AND: this does not solve the problem of user-name being NOT the same as certificate. e.g. if you me and i we both have the complete certificate (you in the LDAP), i could still use some other User-Name thus faking the accounting.
ciao artur
Kostas Kalevras wrote:
On Thu, 9 Oct 2003, Artur Hecker wrote:
hi kostas
yes, that would be a possibility.
in any case we shouldn't be too strict in the comparison. the example i'm thinking about, is the following:
given that the certificates are usually issued to real persons, the CN could be e.g. "smith". however, with nomadicity he is still "smith" but he is likely to use something like "[EMAIL PROTECTED]" which is NOT his CN. i think there are more similar examples in the case of proxying. perhaps we should also allow the usage of other (critical) certified fields instead of the CN - the email address is for example a good choice, since it can directly be used as a fully qualified global user name - since it is by default unique.
that's why i am talking about some freely definable handler for comparison, like a function "boolean compare(string, string)."
I am not talking about checking specific attributes of the certificate but rather checking the certificate as a whole.

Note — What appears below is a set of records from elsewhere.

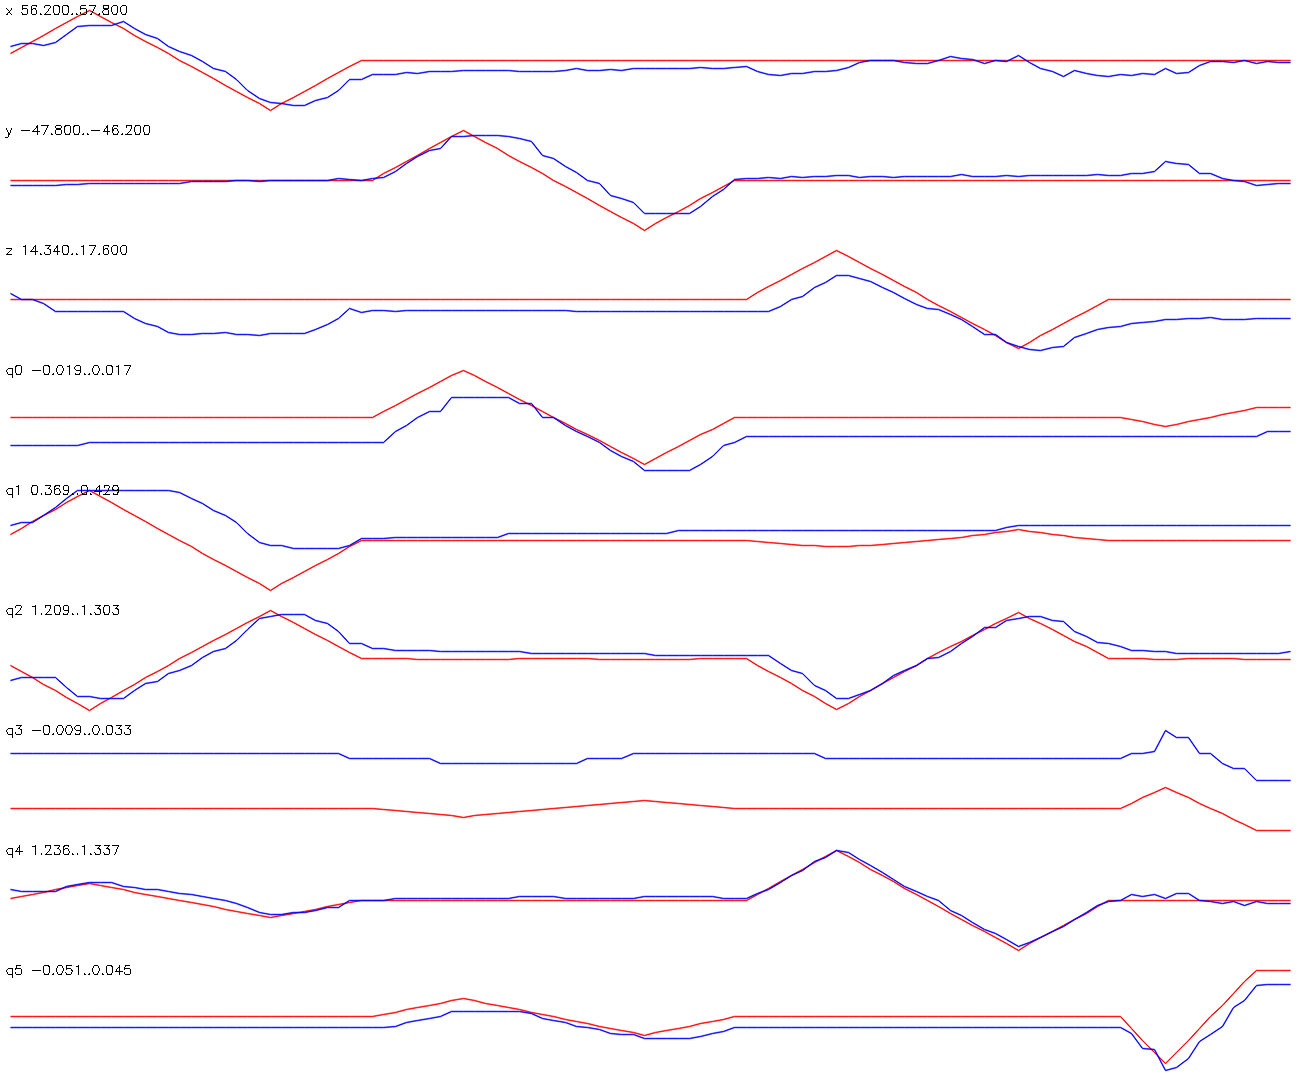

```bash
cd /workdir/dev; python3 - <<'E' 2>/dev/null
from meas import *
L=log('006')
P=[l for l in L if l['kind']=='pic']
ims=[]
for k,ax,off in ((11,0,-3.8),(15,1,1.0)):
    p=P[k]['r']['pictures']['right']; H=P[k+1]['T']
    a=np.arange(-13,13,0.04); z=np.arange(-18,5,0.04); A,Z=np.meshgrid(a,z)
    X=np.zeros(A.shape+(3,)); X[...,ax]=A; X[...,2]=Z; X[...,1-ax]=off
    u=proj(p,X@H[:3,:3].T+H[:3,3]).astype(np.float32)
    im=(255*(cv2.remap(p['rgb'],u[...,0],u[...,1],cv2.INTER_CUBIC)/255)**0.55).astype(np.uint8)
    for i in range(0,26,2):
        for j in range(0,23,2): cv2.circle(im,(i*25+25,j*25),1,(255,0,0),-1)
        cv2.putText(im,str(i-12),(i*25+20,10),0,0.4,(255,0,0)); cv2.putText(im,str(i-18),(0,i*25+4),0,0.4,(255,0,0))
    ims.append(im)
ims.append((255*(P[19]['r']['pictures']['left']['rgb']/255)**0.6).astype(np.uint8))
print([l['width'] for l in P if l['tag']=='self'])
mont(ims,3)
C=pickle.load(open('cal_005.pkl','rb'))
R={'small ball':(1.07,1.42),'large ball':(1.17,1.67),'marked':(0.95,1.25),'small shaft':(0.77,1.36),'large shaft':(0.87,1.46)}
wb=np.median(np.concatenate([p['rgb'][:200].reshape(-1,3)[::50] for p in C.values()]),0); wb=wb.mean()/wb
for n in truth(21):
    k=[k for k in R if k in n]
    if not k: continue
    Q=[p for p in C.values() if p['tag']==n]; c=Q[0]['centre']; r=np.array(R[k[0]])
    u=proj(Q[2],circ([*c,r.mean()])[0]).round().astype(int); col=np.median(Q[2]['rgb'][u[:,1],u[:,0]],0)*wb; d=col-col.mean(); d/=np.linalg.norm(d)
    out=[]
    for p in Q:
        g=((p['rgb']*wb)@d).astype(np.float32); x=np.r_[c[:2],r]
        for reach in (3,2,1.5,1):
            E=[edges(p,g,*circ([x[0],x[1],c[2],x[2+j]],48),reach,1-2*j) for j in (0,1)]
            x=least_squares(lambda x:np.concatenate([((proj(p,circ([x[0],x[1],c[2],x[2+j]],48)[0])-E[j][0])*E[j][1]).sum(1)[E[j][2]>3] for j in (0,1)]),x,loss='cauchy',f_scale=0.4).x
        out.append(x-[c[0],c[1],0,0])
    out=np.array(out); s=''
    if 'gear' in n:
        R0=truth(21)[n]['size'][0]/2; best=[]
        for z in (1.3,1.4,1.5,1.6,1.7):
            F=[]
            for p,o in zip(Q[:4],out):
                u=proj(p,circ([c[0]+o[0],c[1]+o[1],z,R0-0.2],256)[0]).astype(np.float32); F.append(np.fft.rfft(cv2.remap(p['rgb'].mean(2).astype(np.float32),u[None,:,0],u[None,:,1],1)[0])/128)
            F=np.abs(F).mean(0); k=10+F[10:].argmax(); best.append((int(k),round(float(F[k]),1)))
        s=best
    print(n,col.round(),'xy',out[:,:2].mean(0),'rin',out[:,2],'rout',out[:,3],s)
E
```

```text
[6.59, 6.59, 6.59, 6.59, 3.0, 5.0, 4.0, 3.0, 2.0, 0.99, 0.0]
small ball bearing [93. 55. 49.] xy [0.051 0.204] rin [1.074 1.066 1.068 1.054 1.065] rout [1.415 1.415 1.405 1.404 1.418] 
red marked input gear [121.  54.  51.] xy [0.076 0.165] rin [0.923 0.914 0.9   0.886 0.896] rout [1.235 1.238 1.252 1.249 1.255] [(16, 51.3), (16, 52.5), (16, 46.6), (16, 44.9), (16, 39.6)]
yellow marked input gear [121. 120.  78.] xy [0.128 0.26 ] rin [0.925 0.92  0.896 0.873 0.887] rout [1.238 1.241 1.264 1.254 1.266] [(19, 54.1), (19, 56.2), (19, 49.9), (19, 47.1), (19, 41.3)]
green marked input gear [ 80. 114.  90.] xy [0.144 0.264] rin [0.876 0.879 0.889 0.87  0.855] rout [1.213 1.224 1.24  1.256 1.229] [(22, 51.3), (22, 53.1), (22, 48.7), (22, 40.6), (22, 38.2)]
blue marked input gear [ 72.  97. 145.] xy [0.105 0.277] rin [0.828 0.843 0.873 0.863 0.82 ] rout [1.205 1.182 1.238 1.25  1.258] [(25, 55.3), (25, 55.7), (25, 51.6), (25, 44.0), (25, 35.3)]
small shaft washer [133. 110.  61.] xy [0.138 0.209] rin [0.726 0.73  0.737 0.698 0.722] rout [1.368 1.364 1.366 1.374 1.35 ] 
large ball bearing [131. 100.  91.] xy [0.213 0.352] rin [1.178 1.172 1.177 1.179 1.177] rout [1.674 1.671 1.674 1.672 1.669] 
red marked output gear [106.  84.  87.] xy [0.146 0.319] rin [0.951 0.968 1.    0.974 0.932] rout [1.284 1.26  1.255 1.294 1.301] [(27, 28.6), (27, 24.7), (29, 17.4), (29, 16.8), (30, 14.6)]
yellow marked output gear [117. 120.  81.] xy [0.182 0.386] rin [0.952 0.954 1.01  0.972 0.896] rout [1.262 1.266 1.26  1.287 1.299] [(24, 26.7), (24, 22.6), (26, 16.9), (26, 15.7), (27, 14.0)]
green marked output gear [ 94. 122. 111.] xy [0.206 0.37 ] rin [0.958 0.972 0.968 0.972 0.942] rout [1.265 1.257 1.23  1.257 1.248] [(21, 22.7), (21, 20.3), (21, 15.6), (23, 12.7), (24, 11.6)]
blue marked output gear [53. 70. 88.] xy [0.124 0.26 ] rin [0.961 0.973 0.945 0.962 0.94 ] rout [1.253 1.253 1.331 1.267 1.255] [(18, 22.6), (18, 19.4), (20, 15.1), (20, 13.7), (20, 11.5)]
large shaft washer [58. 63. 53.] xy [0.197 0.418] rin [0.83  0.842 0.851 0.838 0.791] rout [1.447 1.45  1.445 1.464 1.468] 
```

If the certificate was issued to user jim then the usercertificate;binary in ldap and the certificate passed through eap should be exactly the same.
ciao artur
Kostas Kalevras wrote:
On Thu, 9 Oct 2003, Artur Hecker wrote:
however, it's true that the User-Name content, the certified name AND the EAP-Identity information is not checked for consistency by the server. (EAP-Identity should be equal User-Name - that's the function of the AP, that is something you have a trust with; however, these both compared to the certified name in the certificate could NOT match and the certificate would still be accepted. the question here is: do they have to match as strings or which is the good metrics? perhaps a configurable comparison handler?)
One thing we could do (this is what iplanet does for certificate authentication) is get the user certificate of the user from ldap and check it with the user supplied. If they match then we can be pretty sure we are dealing with the right user. This should not be too difficult to do using ldap_xlat. Maybe it would require some code changes to ldap_xlat since the usercertificate attribute is of binary type, base64 encoded but i think it's doable.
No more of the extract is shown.